Please note that the following document, although believed to be correct at the time of issue, may not represent the current position of the CRA.
Prenez note que ce document, bien qu'exact au moment émis, peut ne pas représenter la position actuelle de l'ARC.
Principal Issues: Whether the taxpayer's farm would continue to meet the definition as a "qualified farm property", if oil reserves are discovered on the property.
Position: Maybe
Reasons: The definition of qualified farm property is based on use of the property. However, the property may be considered Canadian resource property as per subsection 66(15), if the land value is principally attributed to the oil reserves. Also must consider if the surface and mineral rights can be separated, in order to preserve the requirements of a qualified farm property.
XXXXXXXXXX
2012-046079
Judith Nichols
January 7, 2013
Dear XXXXXXXXXX:
RE: Qualified farm property and oil reserves
This is in response to your email of August 29, 2012, wherein you requested our views as to whether a taxpayer whose farm property meets the definition as a "qualified farm property" ("QFP") within the meaning of subsection 110.6(1) of the Income Tax Act (the "Act") will be eligible to claim the capital gains deduction under subsection 110.6(2) on a subsequent disposition of the farm property in circumstances where petroleum or natural gas reserves are discovered on the property.
Our Comments
Written confirmation of the income tax implications inherent in particular transactions is given by this directorate only where the transactions are proposed and are the subject matter of an advance income tax ruling request as described in Information Circular 70-6R5 dated May 17, 2002 issued by the Canada Revenue Agency. A fee is charged for this service. Although we are unable to provide any comments with respect to a particular fact situation otherwise than in the form of an advance income tax ruling, the following general comments may be of assistance.
Generally, under the definition in subsection 110.6(1), QFP includes real property owned by an individual where the property is used principally in a farming business. Subsection 110.6(2) of the Act provides that an individual taxpayer may claim a capital gains deduction of up to $375,000, where that individual has disposed of QFP as long as certain conditions are satisfied as outlined in subsection 110.6(1.3) of the Act.
It is our understanding that, under the relevant provincial legislation, a taxpayer can own two separate rights, a surface right (the real property) and a subsurface right (the right to petroleum or natural gas). In such a situation, the discovery of oil and gas reserves on the property will not affect the determination of the real property as a QFP. Consequently, where the individual taxpayer disposes of QFP, the taxpayer may be entitled to the capital gains exemption under subsection 110.6(2) of the Act where all the relevant conditions are met.

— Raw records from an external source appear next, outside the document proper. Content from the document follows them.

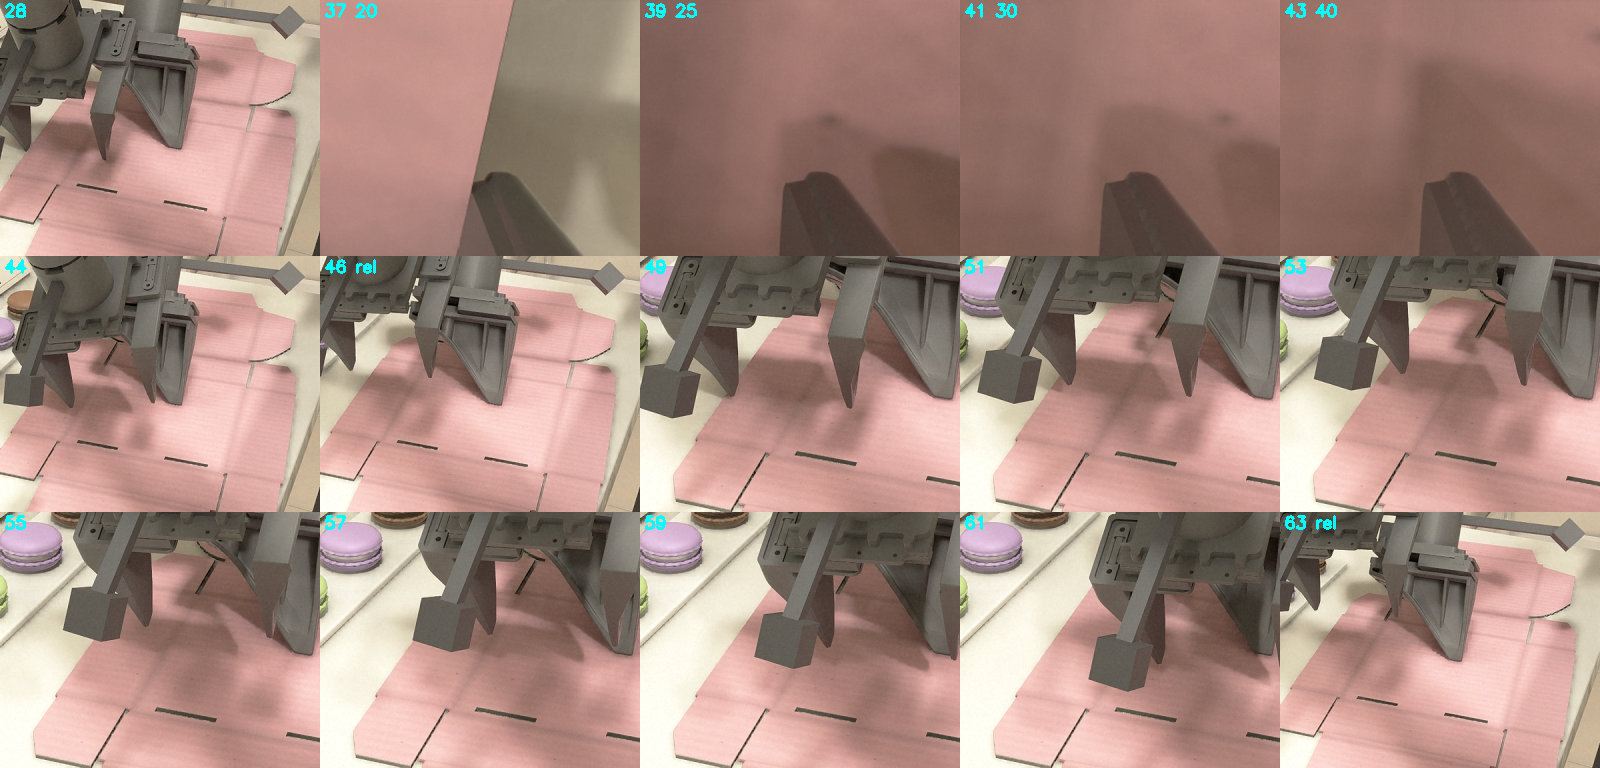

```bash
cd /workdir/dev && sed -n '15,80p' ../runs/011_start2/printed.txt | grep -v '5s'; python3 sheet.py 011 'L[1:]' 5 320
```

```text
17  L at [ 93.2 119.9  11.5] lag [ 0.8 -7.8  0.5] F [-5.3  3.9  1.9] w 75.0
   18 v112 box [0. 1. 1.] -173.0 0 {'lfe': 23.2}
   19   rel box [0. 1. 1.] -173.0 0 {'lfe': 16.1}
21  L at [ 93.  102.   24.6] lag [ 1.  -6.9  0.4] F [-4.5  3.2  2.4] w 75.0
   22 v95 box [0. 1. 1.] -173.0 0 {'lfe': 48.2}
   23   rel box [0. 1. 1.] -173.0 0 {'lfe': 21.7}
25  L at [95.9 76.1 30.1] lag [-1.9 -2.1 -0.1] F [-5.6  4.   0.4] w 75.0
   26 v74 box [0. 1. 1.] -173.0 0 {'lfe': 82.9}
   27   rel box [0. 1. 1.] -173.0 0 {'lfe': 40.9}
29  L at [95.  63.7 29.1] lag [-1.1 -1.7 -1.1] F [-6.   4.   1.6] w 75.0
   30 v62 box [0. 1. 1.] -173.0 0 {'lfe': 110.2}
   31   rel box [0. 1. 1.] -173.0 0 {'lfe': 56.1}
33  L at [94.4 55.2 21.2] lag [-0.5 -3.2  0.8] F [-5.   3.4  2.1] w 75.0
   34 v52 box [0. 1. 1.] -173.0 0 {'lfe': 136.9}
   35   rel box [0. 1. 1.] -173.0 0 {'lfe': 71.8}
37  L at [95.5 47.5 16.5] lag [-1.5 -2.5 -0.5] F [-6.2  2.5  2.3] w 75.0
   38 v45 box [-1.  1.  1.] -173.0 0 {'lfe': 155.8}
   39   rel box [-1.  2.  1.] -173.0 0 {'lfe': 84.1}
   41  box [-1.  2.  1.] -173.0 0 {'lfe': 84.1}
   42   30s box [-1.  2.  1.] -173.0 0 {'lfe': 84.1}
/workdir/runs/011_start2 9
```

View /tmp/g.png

We note that a right, license or privilege to explore for, drill for or take petroleum or natural gas will constitute a "Canadian resource property" under subsection 66(15). Consequently, the subsurface right owned by the taxpayer may qualify as a Canadian resource property. Where the taxpayer disposes of Canadian resource property, the proceeds of disposition will reduce the taxpayer's cumulative Canadian oil and gas property expense ("CCOGPE") within the meaning of subsection 66.4(5) of the Act by virtue of element F thereof. Where the balance in the taxpayer's CCOGPE is negative, by virtue of subsection 66.4(1), in conjunction with element L of the definition of cumulative Canadian development expense ("CCDE") under subparagraph 66.2(5), any negative balance in a taxpayer's CCOGPE at the end of a taxation year will reduce the taxpayer's CCDE balance. This reduction in CCDE will result in an income inclusion for the taxpayer, by virtue of subsection 66.2(1) and paragraph 59(3.2)(c), if a negative CCDE balance arises.
We note that for purposes of the Act, any real property the principal value of which depends on its petroleum, natural gas or related hydrocarbon content will constitute a "Canadian resource property" as defined in subsection 66(15) of the Act by virtue of paragraph (c) of that definition. For these purposes "principal" means more than 50%. Where the taxpayer owns one right that includes both the surface right and the subsurface right, and more than 50% of the value of the real property depends on the petroleum or natural gas reserves, the right would constitute a Canadian resource property and the disposition of the right would result in the tax consequences described in the previous paragraph. Consequently, in this situation, the proceeds received from the disposition of the right will not give rise to a capital gain such that the capital gains deduction under subsection 110.6(2) will not be available, as the amount determined under paragraph 110.6(2)(d) of the Act in respect of that disposition would be nil.
Where, however, a taxpayer owns one right and more than 50% of the value of the real property cannot be attributable to such reserves, the property will be a QFP and the taxpayer may be entitled to the capital gains deduction if the relevant conditions are met.
The determination as to whether the taxpayer owns one right or two separate rights is a question of law and fact.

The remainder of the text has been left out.